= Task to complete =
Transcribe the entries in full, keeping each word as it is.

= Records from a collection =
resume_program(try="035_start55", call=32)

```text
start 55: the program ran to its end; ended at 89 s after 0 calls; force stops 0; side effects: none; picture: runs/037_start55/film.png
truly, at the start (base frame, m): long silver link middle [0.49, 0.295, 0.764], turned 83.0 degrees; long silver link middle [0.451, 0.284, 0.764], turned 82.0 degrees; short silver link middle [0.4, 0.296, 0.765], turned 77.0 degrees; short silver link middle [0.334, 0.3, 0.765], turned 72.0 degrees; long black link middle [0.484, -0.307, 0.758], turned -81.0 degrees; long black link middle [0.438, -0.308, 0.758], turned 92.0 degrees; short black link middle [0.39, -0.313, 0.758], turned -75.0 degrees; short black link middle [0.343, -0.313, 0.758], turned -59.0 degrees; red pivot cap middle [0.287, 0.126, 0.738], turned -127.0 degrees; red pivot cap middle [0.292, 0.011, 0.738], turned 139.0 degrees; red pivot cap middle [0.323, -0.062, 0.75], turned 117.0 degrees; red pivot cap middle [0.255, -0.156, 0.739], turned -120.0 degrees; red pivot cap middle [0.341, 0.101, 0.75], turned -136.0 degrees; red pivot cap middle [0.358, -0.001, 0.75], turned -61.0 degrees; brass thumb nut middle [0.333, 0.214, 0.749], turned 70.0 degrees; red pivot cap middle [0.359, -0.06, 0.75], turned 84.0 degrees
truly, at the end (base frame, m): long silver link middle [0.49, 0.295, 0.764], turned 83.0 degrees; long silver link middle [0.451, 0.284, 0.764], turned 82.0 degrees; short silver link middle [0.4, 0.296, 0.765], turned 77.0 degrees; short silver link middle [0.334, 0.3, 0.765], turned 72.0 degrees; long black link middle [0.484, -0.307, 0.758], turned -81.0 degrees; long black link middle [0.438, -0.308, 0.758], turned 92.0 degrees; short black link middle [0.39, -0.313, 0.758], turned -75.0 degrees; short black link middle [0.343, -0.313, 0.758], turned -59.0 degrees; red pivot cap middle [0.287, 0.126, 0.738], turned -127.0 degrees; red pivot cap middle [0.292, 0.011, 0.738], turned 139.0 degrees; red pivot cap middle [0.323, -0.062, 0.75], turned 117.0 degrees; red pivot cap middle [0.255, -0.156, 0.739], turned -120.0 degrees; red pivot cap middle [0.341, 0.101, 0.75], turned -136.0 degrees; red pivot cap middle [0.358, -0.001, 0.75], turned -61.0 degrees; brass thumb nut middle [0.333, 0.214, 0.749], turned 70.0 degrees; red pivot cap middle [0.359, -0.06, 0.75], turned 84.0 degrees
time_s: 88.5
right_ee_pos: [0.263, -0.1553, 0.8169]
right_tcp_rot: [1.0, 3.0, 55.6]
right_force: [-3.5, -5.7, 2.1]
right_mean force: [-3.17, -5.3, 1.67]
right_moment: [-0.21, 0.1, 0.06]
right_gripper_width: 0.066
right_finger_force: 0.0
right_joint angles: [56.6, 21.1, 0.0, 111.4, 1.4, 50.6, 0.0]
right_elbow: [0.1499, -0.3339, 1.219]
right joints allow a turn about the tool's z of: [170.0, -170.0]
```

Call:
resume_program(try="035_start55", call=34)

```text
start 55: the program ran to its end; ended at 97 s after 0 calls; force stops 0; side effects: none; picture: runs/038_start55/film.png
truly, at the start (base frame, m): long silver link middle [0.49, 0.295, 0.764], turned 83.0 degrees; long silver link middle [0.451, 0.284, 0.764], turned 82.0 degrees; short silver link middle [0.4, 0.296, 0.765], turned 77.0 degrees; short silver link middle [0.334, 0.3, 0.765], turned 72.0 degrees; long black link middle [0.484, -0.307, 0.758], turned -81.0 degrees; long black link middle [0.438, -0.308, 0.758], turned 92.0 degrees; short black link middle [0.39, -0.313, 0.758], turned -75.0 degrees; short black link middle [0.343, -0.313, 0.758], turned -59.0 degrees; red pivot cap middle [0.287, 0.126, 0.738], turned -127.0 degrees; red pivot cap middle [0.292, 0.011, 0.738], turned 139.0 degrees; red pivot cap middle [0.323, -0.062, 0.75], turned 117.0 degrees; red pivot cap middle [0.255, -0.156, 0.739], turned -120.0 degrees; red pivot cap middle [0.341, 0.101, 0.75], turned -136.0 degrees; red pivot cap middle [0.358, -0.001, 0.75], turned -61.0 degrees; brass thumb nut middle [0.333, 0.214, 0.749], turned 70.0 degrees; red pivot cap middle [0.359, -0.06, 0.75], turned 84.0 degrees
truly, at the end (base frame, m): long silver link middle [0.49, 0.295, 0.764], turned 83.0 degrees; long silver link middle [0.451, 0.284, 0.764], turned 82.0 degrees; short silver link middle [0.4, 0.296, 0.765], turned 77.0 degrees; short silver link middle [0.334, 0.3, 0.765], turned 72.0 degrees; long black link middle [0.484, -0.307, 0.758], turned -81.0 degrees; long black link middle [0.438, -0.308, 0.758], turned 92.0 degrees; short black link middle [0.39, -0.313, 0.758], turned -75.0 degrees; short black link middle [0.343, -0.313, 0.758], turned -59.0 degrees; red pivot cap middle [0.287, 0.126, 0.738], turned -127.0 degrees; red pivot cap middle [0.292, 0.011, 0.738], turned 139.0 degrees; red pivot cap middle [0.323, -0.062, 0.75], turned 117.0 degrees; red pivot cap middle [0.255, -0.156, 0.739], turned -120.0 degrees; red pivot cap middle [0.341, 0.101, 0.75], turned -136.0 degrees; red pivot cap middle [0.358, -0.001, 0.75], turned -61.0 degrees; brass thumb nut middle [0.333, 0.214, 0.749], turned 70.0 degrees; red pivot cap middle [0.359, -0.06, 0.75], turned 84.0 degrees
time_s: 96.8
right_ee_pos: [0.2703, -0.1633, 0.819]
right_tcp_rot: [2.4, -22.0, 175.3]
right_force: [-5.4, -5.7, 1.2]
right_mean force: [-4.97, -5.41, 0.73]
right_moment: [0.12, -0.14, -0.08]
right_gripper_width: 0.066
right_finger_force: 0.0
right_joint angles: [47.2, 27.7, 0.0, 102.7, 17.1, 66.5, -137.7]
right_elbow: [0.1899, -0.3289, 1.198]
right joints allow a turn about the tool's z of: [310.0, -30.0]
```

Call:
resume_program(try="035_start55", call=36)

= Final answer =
resume_program(try="035_start55", call=32)

```text
start 55: the program ran to its end; ended at 89 s after 0 calls; force stops 0; side effects: none; picture: runs/037_start55/film.png
truly, at the start (base frame, m): long silver link middle [0.49, 0.295, 0.764], turned 83.0 degrees; long silver link middle [0.451, 0.284, 0.764], turned 82.0 degrees; short silver link middle [0.4, 0.296, 0.765], turned 77.0 degrees; short silver link middle [0.334, 0.3, 0.765], turned 72.0 degrees; long black link middle [0.484, -0.307, 0.758], turned -81.0 degrees; long black link middle [0.438, -0.308, 0.758], turned 92.0 degrees; short black link middle [0.39, -0.313, 0.758], turned -75.0 degrees; short black link middle [0.343, -0.313, 0.758], turned -59.0 degrees; red pivot cap middle [0.287, 0.126, 0.738], turned -127.0 degrees; red pivot cap middle [0.292, 0.011, 0.738], turned 139.0 degrees; red pivot cap middle [0.323, -0.062, 0.75], turned 117.0 degrees; red pivot cap middle [0.255, -0.156, 0.739], turned -120.0 degrees; red pivot cap middle [0.341, 0.101, 0.75], turned -136.0 degrees; red pivot cap middle [0.358, -0.001, 0.75], turned -61.0 degrees; brass thumb nut middle [0.333, 0.214, 0.749], turned 70.0 degrees; red pivot cap middle [0.359, -0.06, 0.75], turned 84.0 degrees
truly, at the end (base frame, m): long silver link middle [0.49, 0.295, 0.764], turned 83.0 degrees; long silver link middle [0.451, 0.284, 0.764], turned 82.0 degrees; short silver link middle [0.4, 0.296, 0.765], turned 77.0 degrees; short silver link middle [0.334, 0.3, 0.765], turned 72.0 degrees; long black link middle [0.484, -0.307, 0.758], turned -81.0 degrees; long black link middle [0.438, -0.308, 0.758], turned 92.0 degrees; short black link middle [0.39, -0.313, 0.758], turned -75.0 degrees; short black link middle [0.343, -0.313, 0.758], turned -59.0 degrees; red pivot cap middle [0.287, 0.126, 0.738], turned -127.0 degrees; red pivot cap middle [0.292, 0.011, 0.738], turned 139.0 degrees; red pivot cap middle [0.323, -0.062, 0.75], turned 117.0 degrees; red pivot cap middle [0.255, -0.156, 0.739], turned -120.0 degrees; red pivot cap middle [0.341, 0.101, 0.75], turned -136.0 degrees; red pivot cap middle [0.358, -0.001, 0.75], turned -61.0 degrees; brass thumb nut middle [0.333, 0.214, 0.749], turned 70.0 degrees; red pivot cap middle [0.359, -0.06, 0.75], turned 84.0 degrees
time_s: 88.5
right_ee_pos: [0.263, -0.1553, 0.8169]
right_tcp_rot: [1.0, 3.0, 55.6]
right_force: [-3.5, -5.7, 2.1]
right_mean force: [-3.17, -5.3, 1.67]
right_moment: [-0.21, 0.1, 0.06]
right_gripper_width: 0.066
right_finger_force: 0.0
right_joint angles: [56.6, 21.1, 0.0, 111.4, 1.4, 50.6, 0.0]
right_elbow: [0.1499, -0.3339, 1.219]
right joints allow a turn about the tool's z of: [170.0, -170.0]
```

Call:
resume_program(try="035_start55", call=34)

```text
start 55: the program ran to its end; ended at 97 s after 0 calls; force stops 0; side effects: none; picture: runs/038_start55/film.png
truly, at the start (base frame, m): long silver link middle [0.49, 0.295, 0.764], turned 83.0 degrees; long silver link middle [0.451, 0.284, 0.764], turned 82.0 degrees; short silver link middle [0.4, 0.296, 0.765], turned 77.0 degrees; short silver link middle [0.334, 0.3, 0.765], turned 72.0 degrees; long black link middle [0.484, -0.307, 0.758], turned -81.0 degrees; long black link middle [0.438, -0.308, 0.758], turned 92.0 degrees; short black link middle [0.39, -0.313, 0.758], turned -75.0 degrees; short black link middle [0.343, -0.313, 0.758], turned -59.0 degrees; red pivot cap middle [0.287, 0.126, 0.738], turned -127.0 degrees; red pivot cap middle [0.292, 0.011, 0.738], turned 139.0 degrees; red pivot cap middle [0.323, -0.062, 0.75], turned 117.0 degrees; red pivot cap middle [0.255, -0.156, 0.739], turned -120.0 degrees; red pivot cap middle [0.341, 0.101, 0.75], turned -136.0 degrees; red pivot cap middle [0.358, -0.001, 0.75], turned -61.0 degrees; brass thumb nut middle [0.333, 0.214, 0.749], turned 70.0 degrees; red pivot cap middle [0.359, -0.06, 0.75], turned 84.0 degrees
truly, at the end (base frame, m): long silver link middle [0.49, 0.295, 0.764], turned 83.0 degrees; long silver link middle [0.451, 0.284, 0.764], turned 82.0 degrees; short silver link middle [0.4, 0.296, 0.765], turned 77.0 degrees; short silver link middle [0.334, 0.3, 0.765], turned 72.0 degrees; long black link middle [0.484, -0.307, 0.758], turned -81.0 degrees; long black link middle [0.438, -0.308, 0.758], turned 92.0 degrees; short black link middle [0.39, -0.313, 0.758], turned -75.0 degrees; short black link middle [0.343, -0.313, 0.758], turned -59.0 degrees; red pivot cap middle [0.287, 0.126, 0.738], turned -127.0 degrees; red pivot cap middle [0.292, 0.011, 0.738], turned 139.0 degrees; red pivot cap middle [0.323, -0.062, 0.75], turned 117.0 degrees; red pivot cap middle [0.255, -0.156, 0.739], turned -120.0 degrees; red pivot cap middle [0.341, 0.101, 0.75], turned -136.0 degrees; red pivot cap middle [0.358, -0.001, 0.75], turned -61.0 degrees; brass thumb nut middle [0.333, 0.214, 0.749], turned 70.0 degrees; red pivot cap middle [0.359, -0.06, 0.75], turned 84.0 degrees
time_s: 96.8
right_ee_pos: [0.2703, -0.1633, 0.819]
right_tcp_rot: [2.4, -22.0, 175.3]
right_force: [-5.4, -5.7, 1.2]
right_mean force: [-4.97, -5.41, 0.73]
right_moment: [0.12, -0.14, -0.08]
right_gripper_width: 0.066
right_finger_force: 0.0
right_joint angles: [47.2, 27.7, 0.0, 102.7, 17.1, 66.5, -137.7]
right_elbow: [0.1899, -0.3289, 1.198]
right joints allow a turn about the tool's z of: [310.0, -30.0]
```

Call:
resume_program(try="035_start55", call=36)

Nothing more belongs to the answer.